The complex was originally designed as affordable housing for workers in nearby defense plants. These workers were mostly employed by Alcoa, an aluminum conglomerate headquartered in Pittsburgh. The complex originally contained 250 residential units, an elementary school, and a community center. The Modern design of the complex proved controversial, and local residents opposed the construction.

==History==
===Background===
The FWA commissioned Modernist architects such as Walter Gropius, Marcel Breuer, Oscar Stonorov, and Richard J. Neutra to provide "modern" housing for workers and low-income families throughout the United States. This focus on Modernist and Internationalist architects was colored by the hope that the developments, which included then-rare shared amenities such as play areas for children, laundries, and sports facilities, would foster a sense of community, and render more traditional urban and suburban arrangements (referred to as "isolated") unappealing. Beyond ACT, examples of such housing include Techwood Homes, in Atlanta, and the Carl Mackley Houses, in Philadelphia.

Due to American involvement in World War II, strains were placed on housing near industrial sites.

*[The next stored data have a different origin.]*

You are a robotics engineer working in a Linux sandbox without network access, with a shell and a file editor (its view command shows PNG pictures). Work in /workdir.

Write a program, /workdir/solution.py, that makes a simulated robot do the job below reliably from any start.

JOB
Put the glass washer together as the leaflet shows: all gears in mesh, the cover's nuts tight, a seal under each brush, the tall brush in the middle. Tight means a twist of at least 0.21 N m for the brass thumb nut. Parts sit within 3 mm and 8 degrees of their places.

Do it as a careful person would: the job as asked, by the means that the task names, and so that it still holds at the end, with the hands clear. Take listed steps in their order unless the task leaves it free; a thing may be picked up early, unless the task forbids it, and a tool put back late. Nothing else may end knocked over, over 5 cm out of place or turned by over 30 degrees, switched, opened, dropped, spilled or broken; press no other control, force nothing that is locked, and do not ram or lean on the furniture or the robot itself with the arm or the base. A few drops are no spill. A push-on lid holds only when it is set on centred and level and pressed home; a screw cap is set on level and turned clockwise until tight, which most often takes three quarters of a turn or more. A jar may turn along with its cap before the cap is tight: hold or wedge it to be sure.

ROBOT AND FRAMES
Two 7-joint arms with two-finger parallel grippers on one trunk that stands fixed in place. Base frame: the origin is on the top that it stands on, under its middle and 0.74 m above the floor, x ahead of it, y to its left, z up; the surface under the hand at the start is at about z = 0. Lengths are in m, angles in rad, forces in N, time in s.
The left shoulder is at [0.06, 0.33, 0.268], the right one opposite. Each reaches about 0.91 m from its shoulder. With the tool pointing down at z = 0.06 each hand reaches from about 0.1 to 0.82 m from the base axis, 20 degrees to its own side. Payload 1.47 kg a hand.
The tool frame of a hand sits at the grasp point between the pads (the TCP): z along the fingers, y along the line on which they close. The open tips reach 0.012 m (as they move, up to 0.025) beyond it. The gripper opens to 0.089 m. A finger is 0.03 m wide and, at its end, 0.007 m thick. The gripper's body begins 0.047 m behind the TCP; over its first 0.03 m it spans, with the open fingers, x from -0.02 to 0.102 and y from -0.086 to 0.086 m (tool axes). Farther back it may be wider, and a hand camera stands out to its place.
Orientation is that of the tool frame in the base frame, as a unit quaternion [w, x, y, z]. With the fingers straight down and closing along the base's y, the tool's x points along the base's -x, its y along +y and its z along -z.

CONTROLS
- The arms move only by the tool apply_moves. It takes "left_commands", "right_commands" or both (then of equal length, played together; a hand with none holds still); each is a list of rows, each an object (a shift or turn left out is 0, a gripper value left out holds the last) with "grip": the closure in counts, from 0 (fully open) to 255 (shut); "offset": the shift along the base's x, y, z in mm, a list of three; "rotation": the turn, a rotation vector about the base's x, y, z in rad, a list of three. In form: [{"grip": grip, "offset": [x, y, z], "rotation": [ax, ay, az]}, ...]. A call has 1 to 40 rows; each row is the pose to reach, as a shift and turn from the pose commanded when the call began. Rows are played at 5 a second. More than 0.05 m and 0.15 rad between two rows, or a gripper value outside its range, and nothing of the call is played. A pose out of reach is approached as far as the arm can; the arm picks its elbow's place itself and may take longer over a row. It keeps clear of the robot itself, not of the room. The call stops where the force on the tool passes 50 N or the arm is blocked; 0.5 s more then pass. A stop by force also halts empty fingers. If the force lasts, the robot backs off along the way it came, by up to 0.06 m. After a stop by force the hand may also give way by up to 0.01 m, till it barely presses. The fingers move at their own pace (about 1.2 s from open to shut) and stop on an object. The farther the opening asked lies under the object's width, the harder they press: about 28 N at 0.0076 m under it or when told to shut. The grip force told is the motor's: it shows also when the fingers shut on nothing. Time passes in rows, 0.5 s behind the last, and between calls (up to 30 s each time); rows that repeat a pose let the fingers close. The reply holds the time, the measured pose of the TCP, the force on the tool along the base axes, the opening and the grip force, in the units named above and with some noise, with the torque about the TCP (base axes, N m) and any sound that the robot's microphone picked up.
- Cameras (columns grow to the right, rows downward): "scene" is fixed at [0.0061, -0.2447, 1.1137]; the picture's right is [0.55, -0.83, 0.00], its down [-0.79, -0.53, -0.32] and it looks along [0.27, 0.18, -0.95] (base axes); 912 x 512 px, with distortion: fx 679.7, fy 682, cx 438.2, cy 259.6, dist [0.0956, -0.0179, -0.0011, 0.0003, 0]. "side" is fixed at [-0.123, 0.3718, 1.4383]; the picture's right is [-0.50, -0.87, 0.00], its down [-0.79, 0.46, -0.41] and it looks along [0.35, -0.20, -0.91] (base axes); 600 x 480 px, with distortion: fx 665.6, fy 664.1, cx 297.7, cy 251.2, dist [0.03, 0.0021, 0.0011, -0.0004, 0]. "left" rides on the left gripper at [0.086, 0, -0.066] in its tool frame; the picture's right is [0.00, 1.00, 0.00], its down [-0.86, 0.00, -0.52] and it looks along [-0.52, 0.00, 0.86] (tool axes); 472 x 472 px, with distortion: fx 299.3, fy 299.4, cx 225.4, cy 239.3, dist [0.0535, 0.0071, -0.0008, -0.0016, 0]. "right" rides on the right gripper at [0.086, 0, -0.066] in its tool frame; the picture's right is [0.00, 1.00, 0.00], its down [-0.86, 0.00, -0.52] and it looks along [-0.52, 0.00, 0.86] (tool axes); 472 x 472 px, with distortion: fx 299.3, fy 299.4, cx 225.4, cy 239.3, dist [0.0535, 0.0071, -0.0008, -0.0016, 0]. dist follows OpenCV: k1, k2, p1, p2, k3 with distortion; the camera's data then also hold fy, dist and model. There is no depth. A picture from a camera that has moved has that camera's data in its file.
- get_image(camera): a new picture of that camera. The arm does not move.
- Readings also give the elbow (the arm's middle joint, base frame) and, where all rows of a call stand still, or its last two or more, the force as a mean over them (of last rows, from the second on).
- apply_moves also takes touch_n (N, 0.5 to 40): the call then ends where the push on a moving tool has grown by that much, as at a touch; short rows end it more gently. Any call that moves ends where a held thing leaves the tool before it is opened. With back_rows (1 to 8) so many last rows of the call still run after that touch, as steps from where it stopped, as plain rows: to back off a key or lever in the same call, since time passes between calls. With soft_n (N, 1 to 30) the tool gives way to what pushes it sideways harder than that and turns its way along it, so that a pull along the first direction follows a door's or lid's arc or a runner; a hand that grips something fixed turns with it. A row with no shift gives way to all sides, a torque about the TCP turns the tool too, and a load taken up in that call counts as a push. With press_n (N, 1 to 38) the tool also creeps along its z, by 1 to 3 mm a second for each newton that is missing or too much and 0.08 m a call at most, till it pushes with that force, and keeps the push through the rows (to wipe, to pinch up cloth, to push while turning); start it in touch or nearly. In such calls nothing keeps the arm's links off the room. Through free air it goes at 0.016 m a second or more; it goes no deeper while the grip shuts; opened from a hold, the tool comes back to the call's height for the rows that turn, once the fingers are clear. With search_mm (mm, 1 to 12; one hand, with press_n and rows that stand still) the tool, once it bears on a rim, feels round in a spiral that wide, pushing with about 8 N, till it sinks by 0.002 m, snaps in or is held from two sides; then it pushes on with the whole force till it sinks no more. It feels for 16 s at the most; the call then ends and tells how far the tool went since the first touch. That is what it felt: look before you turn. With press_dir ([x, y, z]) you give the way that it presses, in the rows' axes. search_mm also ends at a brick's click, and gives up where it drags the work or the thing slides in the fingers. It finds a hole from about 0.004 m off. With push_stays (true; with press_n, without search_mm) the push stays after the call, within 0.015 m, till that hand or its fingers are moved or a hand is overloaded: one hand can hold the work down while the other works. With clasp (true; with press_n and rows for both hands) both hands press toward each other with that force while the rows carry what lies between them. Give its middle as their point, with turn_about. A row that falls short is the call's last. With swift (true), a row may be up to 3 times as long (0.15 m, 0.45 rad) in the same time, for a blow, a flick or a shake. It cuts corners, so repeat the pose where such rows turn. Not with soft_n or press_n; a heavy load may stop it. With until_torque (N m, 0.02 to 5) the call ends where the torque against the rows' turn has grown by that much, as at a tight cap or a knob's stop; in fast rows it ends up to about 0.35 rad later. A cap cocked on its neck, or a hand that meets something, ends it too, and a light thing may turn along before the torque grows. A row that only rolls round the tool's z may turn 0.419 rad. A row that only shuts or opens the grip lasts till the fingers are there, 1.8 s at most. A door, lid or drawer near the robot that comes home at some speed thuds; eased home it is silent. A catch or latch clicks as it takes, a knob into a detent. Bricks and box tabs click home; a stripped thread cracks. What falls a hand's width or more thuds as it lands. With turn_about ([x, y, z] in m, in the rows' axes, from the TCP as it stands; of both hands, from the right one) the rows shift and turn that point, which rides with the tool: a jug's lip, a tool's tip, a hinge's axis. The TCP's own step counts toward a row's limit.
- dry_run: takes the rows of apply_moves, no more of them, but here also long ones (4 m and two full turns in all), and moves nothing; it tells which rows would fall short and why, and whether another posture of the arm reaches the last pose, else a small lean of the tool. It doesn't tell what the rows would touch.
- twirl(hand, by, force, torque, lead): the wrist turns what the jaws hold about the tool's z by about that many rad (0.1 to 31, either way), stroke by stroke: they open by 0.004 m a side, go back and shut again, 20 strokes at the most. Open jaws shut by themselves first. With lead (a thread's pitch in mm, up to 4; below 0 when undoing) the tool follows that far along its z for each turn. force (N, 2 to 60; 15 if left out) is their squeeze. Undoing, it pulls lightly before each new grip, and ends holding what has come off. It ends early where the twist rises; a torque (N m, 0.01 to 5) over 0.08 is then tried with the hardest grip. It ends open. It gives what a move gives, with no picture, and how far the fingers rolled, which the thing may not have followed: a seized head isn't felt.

The Mutual Ownership Defense Housing Division of the FWA assessed the availability of housing for defense-related workers. In areas where production might be threatened by scarce labor due to housing shortages, the DDH made recommendations that housing be built.

===World War II and construction===
Based on recommendations by the Defense Housing Division and approval by President Roosevelt, the FWA commissioned Aluminum City Terrace as part of a plan to bring some 5000 new units to Pittsburgh and the surrounding area. An increase in employees at plants near New Kensington had created a particularly accute housing shortage, with vacancy rates as low as 0.6%, necessitating new units.

Alcoa, New Kensington's primary employer, expressed skepticism over FWA plans for Aluminum City Terrace due to fears the development's emphasis of social components could render unionization efforts among its employees easier. Industrial concerns at the time also preferred that their employees purchase housing, rather than rent, as it tethered them financially and geographically to the plant, so reducing overturn. As plans were released, locals, including New Kensington mayoral candidate and real estate owner W.C. Wally, opposed the development as they resented its intrusion into the local real estate market. Wally and others opposed it based on aesthetic grounds as well. Wally dismissed the project as "chicken coops" but despite winning the mayoral race and did not succeed in preventing its construction. He did, however, renege on a promise by the previous mayor to finance a new road to make accessing Aluminum City Terrace easier, and to date the road has not been built.

To accelerate construction, components of the development were standardized to accelerate. A compressed timeline meant Gropius could not prepare using larger-scale offsite prefabrication for ACT, an approach he had experimented with in Germany. After construction, workers were skeptical about the housing, as it did not accommodate oversized kitchen appliances and furniture. Additionally, a stigma developed around the complex, with some referring to it as "the project" due to the government's involvement in its construction. However, the housing did successfully foster a sense of community, partially due to programming at the now-defunct community center.

===After World War II===
Both residents of ACT and New Kensington worried that the end of World War II would mean the sale of the complex to a private company, or its conversion to low-income, government-supported housing. Residents of the complex instead lobbied the Housing and Home Finance Agency to purchase the complex and convert it to a co-op. After gaining enough support, residents were successful, and purchased the complex in 1948. Funds for the down payment came from selling shares in the co-op, and a bank financed the rest.

The community is still extant as a co-op today, and remains affordable, with monthly fees ranging from $360 and $380.

==Design==
The buildings are well-preserved relative to other instances of Bauhaus and Modernist architecture.